A enfermeira me lançou um olhar desencorajador e disse:
-Olha, neste hospital temos políticas severas para essa questão de estudantes acompanharem cirurgias. Basicamente, três pessoas devem concordar com sua entrada: o médico responsável pelo procedimento, o anestesista e eu.
-Me informaram que o Dr. X é muito compreensivo e acho que o anestesista não vai se opor. E quanto a senhora...?
                A enfermeira me olhou com desprezo e lançou a terrível pergunta:
-Em que semestre você está?
                Eu tinha que contar a ela toda a confusão que foi minha vida até chegar aqui para que ela entendesse porque vou ter que fazer novamente o 1º semestre.

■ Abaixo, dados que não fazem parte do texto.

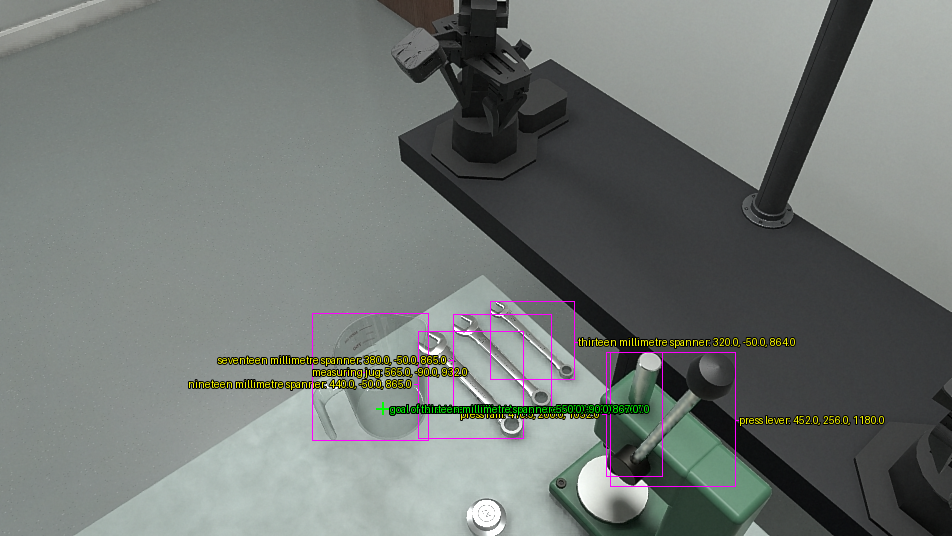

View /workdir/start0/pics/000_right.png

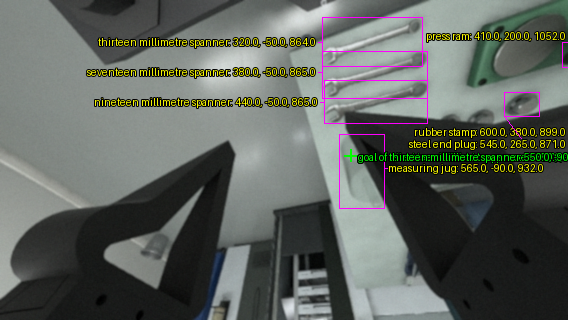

Achei melhor não torrar a paciência dela e disse algo impreciso.
-Vou para o 2º. – “Um dia”, pensei com uma ponta de remorso pela mentirinha.
-Nããããooo.... Você ainda está muito no início do curso, vai atrapalhar toda a dinâmica do centro. Deixe para a próxima, certo?
                Não, não tinha nada certo. Pensei, por um instante, em contar como estava ganhando experiência em cirurgias de ratinhos no laboratório onde matava a ociosidade da greve (cenas dos próximos capítulos), mas com certeza ela ia levar muito a mal minha comparação entre o centro cirúrgico do hospital e a bancada da neuropsicofarmacologia onde eu treinava estereotaxias, operando ratinhos sobre toalhas de papel. Melhor não usar esse argumento.
-Okay. –Disse tristemente, fazendo uma cara de sofrimento para ver se a comovia. Nada. Acho até que por dentro ela ria da minha insignificante posição de aluna do 1º semestre comparada a ela, enfermeira chefe do centro cirúrgico de um grande hospital.
Desse episódio tirei uma valiosa lição: Minha mãe, dentro da sala de cirurgia, lamentava que sua genial e vocacionada filhinha não tivesse conseguido autorização para assistir ao procedimento, enquanto a enfermeira se congratulava por não ter deixado mais um estudante inexperiente macular o santuário cirúrgico com sua presença boba e indesejada. Ou seja: por enquanto, borboletinha só para minha mãe e companhia. Para quem realmente já alçou vôo na vida, uma lagartinha metida.